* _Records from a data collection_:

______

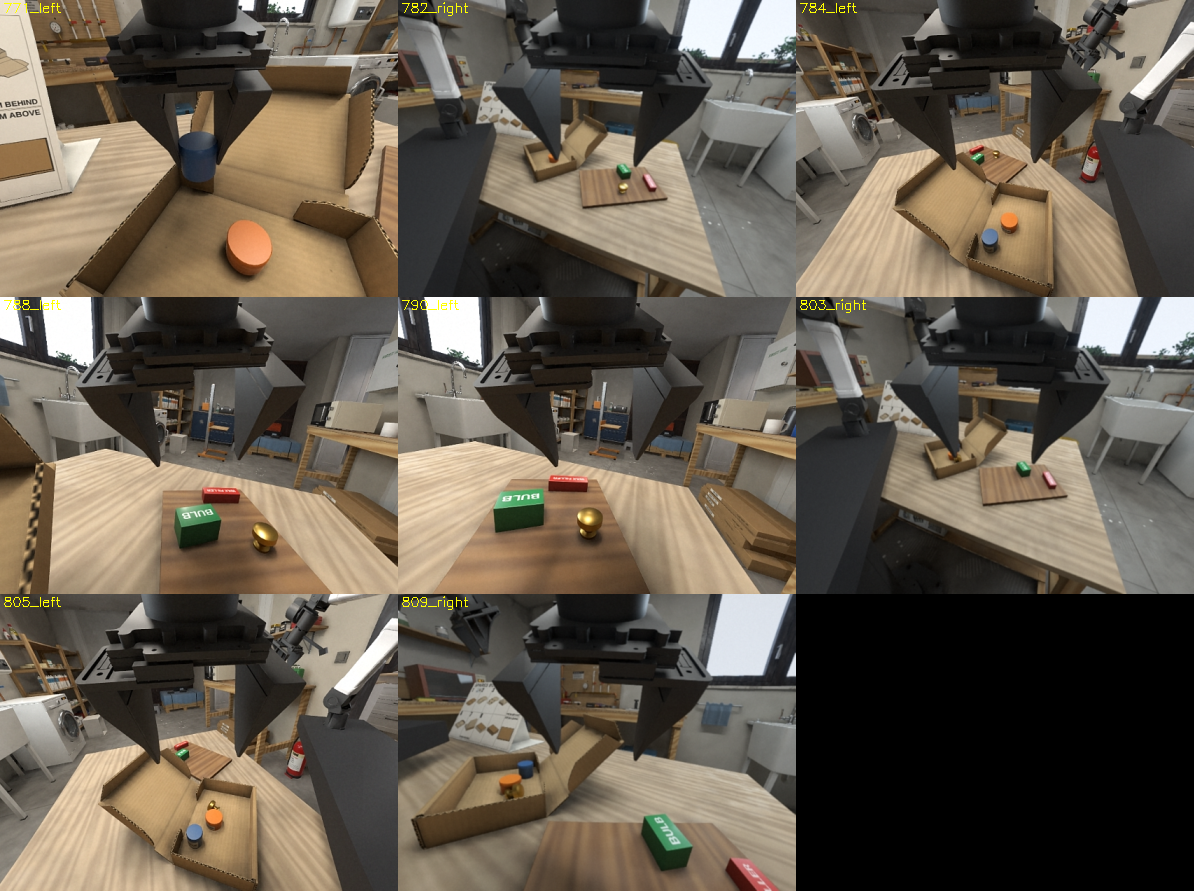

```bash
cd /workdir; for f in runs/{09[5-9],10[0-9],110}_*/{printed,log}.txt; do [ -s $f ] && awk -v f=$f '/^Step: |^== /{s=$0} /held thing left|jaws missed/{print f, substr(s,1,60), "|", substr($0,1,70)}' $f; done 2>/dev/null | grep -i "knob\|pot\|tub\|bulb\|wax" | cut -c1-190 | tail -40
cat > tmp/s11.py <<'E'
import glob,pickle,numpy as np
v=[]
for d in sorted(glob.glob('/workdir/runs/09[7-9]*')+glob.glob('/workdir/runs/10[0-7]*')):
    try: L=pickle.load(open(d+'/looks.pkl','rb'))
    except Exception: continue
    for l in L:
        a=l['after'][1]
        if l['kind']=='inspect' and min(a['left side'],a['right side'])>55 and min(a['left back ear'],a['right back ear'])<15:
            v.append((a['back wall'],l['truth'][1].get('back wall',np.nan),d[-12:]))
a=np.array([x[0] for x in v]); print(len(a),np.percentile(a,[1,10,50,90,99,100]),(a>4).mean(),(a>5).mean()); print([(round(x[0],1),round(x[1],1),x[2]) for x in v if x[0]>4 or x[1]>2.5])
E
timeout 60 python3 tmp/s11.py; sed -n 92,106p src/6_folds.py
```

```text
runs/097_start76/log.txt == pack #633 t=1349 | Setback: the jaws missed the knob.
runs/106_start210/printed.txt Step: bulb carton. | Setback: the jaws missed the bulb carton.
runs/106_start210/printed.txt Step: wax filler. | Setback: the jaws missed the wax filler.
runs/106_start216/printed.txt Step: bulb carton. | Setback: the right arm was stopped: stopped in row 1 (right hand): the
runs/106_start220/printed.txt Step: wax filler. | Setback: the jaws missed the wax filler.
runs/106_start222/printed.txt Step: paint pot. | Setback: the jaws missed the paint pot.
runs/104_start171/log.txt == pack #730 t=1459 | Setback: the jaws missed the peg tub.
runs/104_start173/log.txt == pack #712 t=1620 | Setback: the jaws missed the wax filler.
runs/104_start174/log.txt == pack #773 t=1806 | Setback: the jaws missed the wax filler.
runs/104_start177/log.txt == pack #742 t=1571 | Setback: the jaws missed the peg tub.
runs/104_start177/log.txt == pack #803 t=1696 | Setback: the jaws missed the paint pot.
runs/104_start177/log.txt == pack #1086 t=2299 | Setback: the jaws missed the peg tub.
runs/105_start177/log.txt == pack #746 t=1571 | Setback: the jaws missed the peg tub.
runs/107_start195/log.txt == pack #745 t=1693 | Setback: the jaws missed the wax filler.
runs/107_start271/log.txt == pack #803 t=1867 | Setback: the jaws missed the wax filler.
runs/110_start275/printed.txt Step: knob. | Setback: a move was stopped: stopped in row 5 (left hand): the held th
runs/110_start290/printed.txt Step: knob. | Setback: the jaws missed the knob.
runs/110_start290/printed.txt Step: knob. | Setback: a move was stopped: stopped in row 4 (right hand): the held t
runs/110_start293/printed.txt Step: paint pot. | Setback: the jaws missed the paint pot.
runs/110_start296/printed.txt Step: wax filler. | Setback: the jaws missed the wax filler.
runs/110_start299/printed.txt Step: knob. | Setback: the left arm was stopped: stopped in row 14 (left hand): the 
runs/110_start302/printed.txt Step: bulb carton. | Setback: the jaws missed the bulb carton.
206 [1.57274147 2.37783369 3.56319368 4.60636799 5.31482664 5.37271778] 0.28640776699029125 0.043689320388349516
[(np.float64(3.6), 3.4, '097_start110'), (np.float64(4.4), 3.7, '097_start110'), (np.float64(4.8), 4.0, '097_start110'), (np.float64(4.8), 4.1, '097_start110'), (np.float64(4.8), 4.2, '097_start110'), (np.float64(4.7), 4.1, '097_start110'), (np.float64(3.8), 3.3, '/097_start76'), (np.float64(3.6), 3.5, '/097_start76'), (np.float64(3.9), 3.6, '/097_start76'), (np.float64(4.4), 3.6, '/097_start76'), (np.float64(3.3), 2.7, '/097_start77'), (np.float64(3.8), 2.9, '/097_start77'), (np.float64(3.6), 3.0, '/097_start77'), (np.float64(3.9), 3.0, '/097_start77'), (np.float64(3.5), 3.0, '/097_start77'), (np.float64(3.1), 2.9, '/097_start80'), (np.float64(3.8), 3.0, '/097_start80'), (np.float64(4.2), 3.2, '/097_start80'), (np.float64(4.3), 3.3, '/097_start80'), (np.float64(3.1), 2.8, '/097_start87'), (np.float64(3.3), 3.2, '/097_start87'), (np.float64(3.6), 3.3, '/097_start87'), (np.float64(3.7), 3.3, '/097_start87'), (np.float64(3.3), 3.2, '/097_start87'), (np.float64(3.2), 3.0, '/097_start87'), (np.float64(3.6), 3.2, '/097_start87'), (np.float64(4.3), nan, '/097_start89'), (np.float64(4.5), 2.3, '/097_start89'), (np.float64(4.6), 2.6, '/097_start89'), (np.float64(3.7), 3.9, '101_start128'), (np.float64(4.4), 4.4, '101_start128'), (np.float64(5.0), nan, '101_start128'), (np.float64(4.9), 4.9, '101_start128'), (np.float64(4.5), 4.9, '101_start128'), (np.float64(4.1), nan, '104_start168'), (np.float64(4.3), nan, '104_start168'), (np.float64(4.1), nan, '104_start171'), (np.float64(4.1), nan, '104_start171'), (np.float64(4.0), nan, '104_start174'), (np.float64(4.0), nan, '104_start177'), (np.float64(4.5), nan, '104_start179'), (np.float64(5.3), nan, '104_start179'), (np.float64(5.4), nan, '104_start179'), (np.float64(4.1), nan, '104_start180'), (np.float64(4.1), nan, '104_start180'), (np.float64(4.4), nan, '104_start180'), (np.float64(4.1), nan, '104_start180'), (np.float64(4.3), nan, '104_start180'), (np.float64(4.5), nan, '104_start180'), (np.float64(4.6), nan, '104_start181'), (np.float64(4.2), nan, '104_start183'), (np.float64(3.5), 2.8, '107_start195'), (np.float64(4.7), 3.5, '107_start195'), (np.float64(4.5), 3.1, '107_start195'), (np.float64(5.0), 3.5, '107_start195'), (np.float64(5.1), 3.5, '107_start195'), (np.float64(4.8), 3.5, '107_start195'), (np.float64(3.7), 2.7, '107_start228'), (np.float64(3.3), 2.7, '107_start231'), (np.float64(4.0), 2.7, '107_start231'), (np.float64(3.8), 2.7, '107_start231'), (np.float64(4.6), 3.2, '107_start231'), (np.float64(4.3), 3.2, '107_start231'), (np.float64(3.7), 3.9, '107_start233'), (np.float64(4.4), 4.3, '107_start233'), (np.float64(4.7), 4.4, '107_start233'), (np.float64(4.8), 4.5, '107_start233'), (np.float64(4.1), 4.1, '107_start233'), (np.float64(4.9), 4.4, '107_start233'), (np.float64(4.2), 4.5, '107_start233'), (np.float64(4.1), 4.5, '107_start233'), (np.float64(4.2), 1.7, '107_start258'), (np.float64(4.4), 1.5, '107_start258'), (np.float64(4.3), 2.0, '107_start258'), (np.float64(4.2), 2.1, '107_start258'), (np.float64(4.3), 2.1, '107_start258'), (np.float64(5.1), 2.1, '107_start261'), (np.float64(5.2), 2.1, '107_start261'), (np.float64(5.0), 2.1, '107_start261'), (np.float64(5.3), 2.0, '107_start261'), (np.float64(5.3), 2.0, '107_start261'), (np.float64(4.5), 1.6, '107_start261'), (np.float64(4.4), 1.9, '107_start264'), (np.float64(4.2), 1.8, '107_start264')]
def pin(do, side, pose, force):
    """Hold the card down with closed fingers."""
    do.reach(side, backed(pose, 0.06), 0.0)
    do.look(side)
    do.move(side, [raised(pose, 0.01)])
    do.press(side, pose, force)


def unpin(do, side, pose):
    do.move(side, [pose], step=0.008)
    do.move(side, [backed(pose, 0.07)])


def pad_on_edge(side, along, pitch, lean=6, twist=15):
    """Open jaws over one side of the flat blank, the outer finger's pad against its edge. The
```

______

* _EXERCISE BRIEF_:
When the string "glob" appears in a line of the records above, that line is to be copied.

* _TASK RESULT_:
import glob,pickle,numpy as np
for d in sorted(glob.glob('/workdir/runs/09[7-9]*')+glob.glob('/workdir/runs/10[0-7]*')):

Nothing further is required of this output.